Dr. Plaisier erkende dat de kerk er in het verleden vaak een potje van gemaakt heeft. „Er is heel veel misgegaan. Laten we de scheuren bewenen”, zo zei hij.
De rooms-katholieke theoloog Frank Bosman wierp de vraag op hoe een kerk kan bestaan in een wereldstad. „De kerk wil God naar de wereld brengen, maar de wereld zit niet op Hem te wachten. Niemand heeft belangstelling voor Hem. Totdat je ontdekt dat je Hem niet naar de mensen moet brengen, want op tal van plaatsen is Hij er al.” Maar waar is Hij dan? „Hij is er, maar de wereld herkent Hem niet”, aldus Bosman.

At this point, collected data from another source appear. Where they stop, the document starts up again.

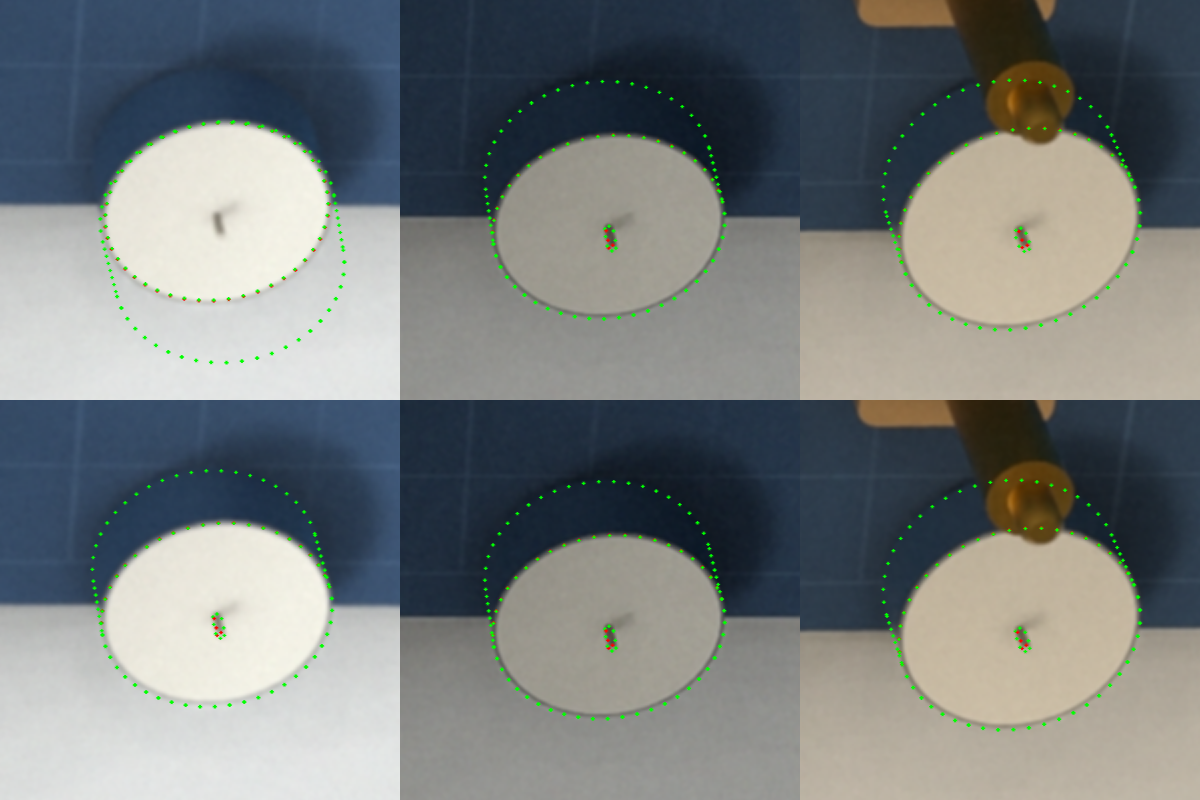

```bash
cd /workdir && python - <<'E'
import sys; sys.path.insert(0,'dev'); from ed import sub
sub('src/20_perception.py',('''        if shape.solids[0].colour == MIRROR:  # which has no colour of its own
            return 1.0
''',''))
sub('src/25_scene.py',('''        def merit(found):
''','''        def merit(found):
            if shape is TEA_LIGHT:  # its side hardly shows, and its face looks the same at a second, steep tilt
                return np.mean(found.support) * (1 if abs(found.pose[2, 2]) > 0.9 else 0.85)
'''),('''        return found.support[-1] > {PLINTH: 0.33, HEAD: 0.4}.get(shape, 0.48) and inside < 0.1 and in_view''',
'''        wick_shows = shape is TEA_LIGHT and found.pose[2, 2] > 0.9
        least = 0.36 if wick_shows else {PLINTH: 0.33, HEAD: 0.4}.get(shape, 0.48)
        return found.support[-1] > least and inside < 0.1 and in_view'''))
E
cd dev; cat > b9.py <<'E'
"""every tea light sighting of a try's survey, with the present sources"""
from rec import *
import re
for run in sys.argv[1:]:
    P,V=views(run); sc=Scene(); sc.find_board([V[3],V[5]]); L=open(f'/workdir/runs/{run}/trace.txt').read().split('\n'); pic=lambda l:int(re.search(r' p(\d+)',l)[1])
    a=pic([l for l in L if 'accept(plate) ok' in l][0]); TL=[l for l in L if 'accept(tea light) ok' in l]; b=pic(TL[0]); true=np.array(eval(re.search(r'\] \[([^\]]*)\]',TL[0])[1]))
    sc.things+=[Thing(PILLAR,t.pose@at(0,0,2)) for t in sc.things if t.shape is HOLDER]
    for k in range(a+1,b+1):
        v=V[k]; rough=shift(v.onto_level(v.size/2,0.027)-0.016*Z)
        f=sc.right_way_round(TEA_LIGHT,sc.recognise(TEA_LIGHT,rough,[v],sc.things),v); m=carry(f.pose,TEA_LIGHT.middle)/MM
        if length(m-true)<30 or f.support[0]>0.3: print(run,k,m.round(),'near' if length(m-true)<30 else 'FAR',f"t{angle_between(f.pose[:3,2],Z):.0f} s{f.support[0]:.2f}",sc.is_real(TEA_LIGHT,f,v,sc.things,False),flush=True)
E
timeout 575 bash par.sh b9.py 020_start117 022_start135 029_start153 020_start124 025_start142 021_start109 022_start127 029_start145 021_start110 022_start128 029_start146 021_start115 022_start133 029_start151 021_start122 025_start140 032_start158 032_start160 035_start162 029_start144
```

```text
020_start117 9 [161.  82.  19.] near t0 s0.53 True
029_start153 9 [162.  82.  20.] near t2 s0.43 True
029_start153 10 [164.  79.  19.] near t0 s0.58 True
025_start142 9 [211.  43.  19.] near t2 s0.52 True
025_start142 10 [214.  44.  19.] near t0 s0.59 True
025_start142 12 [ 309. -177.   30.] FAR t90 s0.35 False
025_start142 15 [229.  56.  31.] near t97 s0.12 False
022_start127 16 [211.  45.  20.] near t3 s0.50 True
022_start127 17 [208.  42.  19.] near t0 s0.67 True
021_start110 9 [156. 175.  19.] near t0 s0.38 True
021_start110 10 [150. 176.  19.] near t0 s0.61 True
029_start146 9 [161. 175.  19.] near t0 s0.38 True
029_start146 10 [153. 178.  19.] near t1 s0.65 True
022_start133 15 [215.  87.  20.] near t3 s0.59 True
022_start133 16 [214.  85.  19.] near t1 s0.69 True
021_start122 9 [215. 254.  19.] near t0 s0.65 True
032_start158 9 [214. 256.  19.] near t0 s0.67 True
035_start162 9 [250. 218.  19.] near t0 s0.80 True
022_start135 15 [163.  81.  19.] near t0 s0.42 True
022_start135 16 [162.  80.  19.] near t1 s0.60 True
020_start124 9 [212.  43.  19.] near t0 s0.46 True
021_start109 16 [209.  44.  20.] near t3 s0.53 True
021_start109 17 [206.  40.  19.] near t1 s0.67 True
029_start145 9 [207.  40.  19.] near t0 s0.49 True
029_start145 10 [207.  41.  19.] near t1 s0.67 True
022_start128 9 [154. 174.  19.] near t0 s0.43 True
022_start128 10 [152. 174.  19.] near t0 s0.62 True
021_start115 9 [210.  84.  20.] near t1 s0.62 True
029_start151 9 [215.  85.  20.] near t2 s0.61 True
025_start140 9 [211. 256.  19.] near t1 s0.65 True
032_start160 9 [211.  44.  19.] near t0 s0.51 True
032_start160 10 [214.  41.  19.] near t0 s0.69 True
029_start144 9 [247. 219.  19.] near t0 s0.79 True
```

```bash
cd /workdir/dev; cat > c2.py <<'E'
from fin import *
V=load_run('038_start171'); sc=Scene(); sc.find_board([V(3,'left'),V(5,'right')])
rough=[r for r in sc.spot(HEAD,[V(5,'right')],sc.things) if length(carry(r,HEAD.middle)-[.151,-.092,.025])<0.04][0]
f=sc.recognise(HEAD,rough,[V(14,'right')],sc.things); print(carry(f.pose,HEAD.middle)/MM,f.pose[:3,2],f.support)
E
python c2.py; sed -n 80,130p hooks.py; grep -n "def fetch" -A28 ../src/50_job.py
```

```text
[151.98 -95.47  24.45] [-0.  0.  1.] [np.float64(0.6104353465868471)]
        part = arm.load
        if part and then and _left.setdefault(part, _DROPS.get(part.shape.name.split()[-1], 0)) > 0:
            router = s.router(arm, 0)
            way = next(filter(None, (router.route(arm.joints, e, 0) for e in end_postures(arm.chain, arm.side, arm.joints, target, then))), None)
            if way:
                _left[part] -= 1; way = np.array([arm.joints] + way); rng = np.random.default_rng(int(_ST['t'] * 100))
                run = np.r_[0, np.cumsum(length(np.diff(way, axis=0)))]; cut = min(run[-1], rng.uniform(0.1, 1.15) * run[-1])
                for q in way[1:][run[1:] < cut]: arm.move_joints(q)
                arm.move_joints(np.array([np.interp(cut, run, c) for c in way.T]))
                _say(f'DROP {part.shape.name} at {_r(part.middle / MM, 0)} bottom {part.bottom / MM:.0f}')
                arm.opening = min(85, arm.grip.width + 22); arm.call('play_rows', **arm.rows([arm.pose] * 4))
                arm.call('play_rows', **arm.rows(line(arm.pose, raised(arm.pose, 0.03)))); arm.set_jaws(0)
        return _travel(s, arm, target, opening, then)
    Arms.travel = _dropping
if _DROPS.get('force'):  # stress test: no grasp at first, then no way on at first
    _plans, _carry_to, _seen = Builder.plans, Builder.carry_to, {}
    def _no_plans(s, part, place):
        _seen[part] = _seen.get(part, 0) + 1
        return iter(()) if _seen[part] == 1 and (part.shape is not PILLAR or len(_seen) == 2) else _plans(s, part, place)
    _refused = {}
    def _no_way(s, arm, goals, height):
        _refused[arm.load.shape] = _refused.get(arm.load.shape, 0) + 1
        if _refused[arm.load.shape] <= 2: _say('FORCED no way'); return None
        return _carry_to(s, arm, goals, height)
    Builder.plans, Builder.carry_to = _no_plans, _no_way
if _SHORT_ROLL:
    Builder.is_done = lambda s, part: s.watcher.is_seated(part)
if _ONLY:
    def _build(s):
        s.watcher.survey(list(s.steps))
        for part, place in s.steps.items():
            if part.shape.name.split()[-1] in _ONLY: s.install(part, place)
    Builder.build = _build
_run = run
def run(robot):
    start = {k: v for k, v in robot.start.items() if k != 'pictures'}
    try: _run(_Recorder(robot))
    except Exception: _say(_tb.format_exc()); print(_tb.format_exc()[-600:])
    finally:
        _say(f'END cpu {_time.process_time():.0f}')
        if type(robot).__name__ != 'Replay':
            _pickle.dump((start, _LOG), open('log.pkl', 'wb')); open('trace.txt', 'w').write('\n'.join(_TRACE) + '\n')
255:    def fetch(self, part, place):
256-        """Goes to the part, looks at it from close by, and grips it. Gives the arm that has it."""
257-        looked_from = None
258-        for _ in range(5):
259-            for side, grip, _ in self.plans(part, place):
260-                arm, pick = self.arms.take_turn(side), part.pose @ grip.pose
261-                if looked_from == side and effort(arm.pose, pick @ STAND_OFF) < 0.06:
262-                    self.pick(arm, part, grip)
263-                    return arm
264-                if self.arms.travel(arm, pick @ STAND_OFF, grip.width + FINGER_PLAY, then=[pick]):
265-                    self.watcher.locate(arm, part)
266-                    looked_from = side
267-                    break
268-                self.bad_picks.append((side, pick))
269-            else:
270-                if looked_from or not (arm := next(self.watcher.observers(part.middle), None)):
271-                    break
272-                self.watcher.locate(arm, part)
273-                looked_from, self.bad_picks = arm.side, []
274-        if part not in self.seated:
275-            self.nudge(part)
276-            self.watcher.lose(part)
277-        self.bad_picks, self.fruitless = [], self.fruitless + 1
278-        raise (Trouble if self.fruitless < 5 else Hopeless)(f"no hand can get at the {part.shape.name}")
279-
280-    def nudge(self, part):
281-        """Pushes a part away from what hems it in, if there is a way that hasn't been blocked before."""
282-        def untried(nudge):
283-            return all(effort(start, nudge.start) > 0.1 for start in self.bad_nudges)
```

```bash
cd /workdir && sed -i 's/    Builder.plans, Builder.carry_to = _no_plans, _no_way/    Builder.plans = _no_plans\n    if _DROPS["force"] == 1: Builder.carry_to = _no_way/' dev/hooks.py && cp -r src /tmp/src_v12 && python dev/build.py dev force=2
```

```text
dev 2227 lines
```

De Nederlands-gereformeerde predikant en politicus ds. W. Rietkerk sprak over de toekomst van de kerk in de stad. De kerk moet volgens hem de richting op gaan van het zout. De kerk is geen zoet, geen zuur en geen zuil, maar zout, was zijn stelling. „De kerk is geroepen een zoutend zout in de wereld te zijn en moet zich daarin toerusten.” Verder moet de kerk aanwezig zijn op de donkere plekken in de stad, stelde hij. „Waar de kerk zo aanwezig is weert ze het bederf en gaat ze verpaupering en vereenzaming tegen. Op die manier schept ze een bodem voor het Evangelie.”
Contact
In 1966 ontstond contact tussen de hervormde en de gereformeerde kerk in Overschie. Dat leidde in 1970 tot vier gezamenlijke kerkdiensten per jaar. Langzamerhand kwam er samenwerking op het gebied van Bijbelkringen, catechese en jeugdwerk. Het aantal gezamenlijke diensten nam toe. Zo werd de breuk die eind negentiende eeuw ontstond, eind twintigste eeuw gaandeweg geheeld. In 2002 resulteerde dit in een federatie van beide gemeenten en in maart 2005 in een fusie. Pasen 2005 werd in één kerkdienst gevierd. Vóór de dienst werd in de kerktuin een moerbeiboom geplant.